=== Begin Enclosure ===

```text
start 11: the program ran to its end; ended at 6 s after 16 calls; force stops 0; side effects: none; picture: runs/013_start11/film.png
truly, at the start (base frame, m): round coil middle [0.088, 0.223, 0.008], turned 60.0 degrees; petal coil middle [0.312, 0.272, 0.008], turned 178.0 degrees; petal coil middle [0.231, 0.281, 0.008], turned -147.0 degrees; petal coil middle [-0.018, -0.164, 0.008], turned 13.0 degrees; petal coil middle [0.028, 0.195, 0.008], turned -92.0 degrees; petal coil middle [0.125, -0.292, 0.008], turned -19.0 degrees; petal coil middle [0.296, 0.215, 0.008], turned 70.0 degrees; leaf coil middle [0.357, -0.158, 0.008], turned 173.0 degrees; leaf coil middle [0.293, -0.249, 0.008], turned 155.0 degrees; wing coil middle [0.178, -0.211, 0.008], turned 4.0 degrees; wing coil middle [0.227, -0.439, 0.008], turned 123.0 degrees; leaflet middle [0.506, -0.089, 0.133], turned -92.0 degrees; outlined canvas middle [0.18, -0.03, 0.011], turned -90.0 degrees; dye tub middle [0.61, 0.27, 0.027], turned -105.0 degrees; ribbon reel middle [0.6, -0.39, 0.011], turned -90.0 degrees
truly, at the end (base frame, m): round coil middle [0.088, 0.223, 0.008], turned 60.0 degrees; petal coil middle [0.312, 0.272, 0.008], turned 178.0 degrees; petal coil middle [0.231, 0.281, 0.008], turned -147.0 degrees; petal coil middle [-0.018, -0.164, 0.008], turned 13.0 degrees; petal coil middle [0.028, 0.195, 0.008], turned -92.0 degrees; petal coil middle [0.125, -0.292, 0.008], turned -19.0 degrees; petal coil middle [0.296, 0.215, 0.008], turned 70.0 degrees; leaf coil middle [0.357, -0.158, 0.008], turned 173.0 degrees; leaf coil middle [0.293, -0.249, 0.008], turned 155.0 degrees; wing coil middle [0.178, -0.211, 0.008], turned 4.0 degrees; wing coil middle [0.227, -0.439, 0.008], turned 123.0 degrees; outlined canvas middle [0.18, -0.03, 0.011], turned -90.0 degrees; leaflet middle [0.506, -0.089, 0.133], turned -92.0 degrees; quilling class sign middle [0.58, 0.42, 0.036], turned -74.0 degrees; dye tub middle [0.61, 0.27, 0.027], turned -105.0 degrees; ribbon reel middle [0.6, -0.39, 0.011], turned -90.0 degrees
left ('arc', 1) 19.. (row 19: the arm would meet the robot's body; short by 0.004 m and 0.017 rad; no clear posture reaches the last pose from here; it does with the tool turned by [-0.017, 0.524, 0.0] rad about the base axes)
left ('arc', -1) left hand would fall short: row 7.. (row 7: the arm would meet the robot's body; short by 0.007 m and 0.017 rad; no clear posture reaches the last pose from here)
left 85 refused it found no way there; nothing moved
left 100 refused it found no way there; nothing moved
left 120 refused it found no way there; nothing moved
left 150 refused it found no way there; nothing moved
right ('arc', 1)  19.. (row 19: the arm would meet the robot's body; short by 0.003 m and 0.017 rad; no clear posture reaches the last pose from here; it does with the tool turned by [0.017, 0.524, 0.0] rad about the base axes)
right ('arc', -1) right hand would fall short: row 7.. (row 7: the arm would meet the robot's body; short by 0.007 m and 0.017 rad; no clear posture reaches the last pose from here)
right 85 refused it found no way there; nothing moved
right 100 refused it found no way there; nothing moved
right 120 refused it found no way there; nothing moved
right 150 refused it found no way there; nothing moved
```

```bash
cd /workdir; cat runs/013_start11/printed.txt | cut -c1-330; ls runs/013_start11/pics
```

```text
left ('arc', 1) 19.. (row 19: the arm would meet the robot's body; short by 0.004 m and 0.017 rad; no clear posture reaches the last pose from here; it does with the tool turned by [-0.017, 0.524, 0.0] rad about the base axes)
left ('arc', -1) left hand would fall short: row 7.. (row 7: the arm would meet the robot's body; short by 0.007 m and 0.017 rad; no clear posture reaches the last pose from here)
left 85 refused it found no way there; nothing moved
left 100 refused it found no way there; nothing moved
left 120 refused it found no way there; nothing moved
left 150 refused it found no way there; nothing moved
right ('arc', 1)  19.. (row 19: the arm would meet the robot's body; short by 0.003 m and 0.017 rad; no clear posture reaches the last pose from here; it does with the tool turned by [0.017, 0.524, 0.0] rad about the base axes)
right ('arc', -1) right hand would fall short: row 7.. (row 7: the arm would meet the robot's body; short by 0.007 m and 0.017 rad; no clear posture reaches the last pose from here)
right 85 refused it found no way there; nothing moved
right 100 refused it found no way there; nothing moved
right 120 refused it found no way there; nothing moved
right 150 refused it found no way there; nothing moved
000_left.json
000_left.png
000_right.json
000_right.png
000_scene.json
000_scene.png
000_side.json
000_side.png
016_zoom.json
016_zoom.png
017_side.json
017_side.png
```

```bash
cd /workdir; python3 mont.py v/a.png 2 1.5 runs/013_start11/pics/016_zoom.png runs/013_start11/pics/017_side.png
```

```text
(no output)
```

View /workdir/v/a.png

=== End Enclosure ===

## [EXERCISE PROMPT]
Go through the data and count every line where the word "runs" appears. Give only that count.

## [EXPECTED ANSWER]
3